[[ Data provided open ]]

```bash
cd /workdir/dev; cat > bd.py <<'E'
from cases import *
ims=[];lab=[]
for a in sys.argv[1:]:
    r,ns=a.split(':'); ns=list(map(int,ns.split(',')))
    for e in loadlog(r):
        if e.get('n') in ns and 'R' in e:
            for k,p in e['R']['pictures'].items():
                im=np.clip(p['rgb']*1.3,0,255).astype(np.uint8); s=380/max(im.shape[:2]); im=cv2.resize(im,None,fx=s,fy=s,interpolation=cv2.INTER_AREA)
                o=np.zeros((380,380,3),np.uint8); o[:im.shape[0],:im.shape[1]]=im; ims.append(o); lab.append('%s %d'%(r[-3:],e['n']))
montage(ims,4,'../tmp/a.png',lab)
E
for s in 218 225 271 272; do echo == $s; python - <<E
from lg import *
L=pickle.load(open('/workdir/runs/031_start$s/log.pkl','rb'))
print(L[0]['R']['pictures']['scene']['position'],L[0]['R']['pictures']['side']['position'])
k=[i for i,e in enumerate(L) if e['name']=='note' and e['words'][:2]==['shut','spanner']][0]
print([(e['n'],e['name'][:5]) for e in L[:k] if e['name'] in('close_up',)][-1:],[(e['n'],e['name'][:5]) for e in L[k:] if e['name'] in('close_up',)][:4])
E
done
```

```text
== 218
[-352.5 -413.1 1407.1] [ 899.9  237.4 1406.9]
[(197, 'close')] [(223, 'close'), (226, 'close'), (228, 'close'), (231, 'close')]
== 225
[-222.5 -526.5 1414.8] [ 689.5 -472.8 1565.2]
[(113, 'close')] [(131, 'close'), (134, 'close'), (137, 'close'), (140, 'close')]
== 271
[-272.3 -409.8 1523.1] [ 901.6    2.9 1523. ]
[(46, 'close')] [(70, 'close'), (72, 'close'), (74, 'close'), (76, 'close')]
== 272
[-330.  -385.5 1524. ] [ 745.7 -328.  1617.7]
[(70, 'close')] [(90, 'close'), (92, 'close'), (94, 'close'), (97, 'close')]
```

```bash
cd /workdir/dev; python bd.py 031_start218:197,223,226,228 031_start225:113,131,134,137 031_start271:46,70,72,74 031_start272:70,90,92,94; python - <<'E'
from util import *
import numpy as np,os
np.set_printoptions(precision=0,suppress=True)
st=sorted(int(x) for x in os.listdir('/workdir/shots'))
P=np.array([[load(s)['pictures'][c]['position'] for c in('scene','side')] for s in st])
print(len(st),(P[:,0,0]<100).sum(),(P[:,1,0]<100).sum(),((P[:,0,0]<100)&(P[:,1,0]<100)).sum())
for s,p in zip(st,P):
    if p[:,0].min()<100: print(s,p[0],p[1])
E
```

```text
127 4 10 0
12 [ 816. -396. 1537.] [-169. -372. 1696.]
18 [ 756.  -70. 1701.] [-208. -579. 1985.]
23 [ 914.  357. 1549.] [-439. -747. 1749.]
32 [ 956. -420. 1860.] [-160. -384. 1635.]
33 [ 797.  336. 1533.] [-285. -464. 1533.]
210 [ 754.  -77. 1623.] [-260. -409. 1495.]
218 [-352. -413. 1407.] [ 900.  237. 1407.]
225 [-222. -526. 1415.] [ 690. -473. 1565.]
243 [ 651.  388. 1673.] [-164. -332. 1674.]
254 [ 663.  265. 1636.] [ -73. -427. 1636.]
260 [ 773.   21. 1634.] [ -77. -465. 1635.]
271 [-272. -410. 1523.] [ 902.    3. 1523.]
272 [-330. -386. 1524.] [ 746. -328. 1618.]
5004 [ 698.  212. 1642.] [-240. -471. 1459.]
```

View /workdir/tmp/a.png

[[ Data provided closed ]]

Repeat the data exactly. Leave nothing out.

```bash
cd /workdir/dev; cat > bd.py <<'E'
from cases import *
ims=[];lab=[]
for a in sys.argv[1:]:
    r,ns=a.split(':'); ns=list(map(int,ns.split(',')))
    for e in loadlog(r):
        if e.get('n') in ns and 'R' in e:
            for k,p in e['R']['pictures'].items():
                im=np.clip(p['rgb']*1.3,0,255).astype(np.uint8); s=380/max(im.shape[:2]); im=cv2.resize(im,None,fx=s,fy=s,interpolation=cv2.INTER_AREA)
                o=np.zeros((380,380,3),np.uint8); o[:im.shape[0],:im.shape[1]]=im; ims.append(o); lab.append('%s %d'%(r[-3:],e['n']))
montage(ims,4,'../tmp/a.png',lab)
E
for s in 218 225 271 272; do echo == $s; python - <<E
from lg import *
L=pickle.load(open('/workdir/runs/031_start$s/log.pkl','rb'))
print(L[0]['R']['pictures']['scene']['position'],L[0]['R']['pictures']['side']['position'])
k=[i for i,e in enumerate(L) if e['name']=='note' and e['words'][:2]==['shut','spanner']][0]
print([(e['n'],e['name'][:5]) for e in L[:k] if e['name'] in('close_up',)][-1:],[(e['n'],e['name'][:5]) for e in L[k:] if e['name'] in('close_up',)][:4])
E
done
```

```text
== 218
[-352.5 -413.1 1407.1] [ 899.9  237.4 1406.9]
[(197, 'close')] [(223, 'close'), (226, 'close'), (228, 'close'), (231, 'close')]
== 225
[-222.5 -526.5 1414.8] [ 689.5 -472.8 1565.2]
[(113, 'close')] [(131, 'close'), (134, 'close'), (137, 'close'), (140, 'close')]
== 271
[-272.3 -409.8 1523.1] [ 901.6    2.9 1523. ]
[(46, 'close')] [(70, 'close'), (72, 'close'), (74, 'close'), (76, 'close')]
== 272
[-330.  -385.5 1524. ] [ 745.7 -328.  1617.7]
[(70, 'close')] [(90, 'close'), (92, 'close'), (94, 'close'), (97, 'close')]
```

```bash
cd /workdir/dev; python bd.py 031_start218:197,223,226,228 031_start225:113,131,134,137 031_start271:46,70,72,74 031_start272:70,90,92,94; python - <<'E'
from util import *
import numpy as np,os
np.set_printoptions(precision=0,suppress=True)
st=sorted(int(x) for x in os.listdir('/workdir/shots'))
P=np.array([[load(s)['pictures'][c]['position'] for c in('scene','side')] for s in st])
print(len(st),(P[:,0,0]<100).sum(),(P[:,1,0]<100).sum(),((P[:,0,0]<100)&(P[:,1,0]<100)).sum())
for s,p in zip(st,P):
    if p[:,0].min()<100: print(s,p[0],p[1])
E
```

```text
127 4 10 0
12 [ 816. -396. 1537.] [-169. -372. 1696.]
18 [ 756.  -70. 1701.] [-208. -579. 1985.]
23 [ 914.  357. 1549.] [-439. -747. 1749.]
32 [ 956. -420. 1860.] [-160. -384. 1635.]
33 [ 797.  336. 1533.] [-285. -464. 1533.]
210 [ 754.  -77. 1623.] [-260. -409. 1495.]
218 [-352. -413. 1407.] [ 900.  237. 1407.]
225 [-222. -526. 1415.] [ 690. -473. 1565.]
243 [ 651.  388. 1673.] [-164. -332. 1674.]
254 [ 663.  265. 1636.] [ -73. -427. 1636.]
260 [ 773.   21. 1634.] [ -77. -465. 1635.]
271 [-272. -410. 1523.] [ 902.    3. 1523.]
272 [-330. -386. 1524.] [ 746. -328. 1618.]
5004 [ 698.  212. 1642.] [-240. -471. 1459.]
```

View /workdir/tmp/a.png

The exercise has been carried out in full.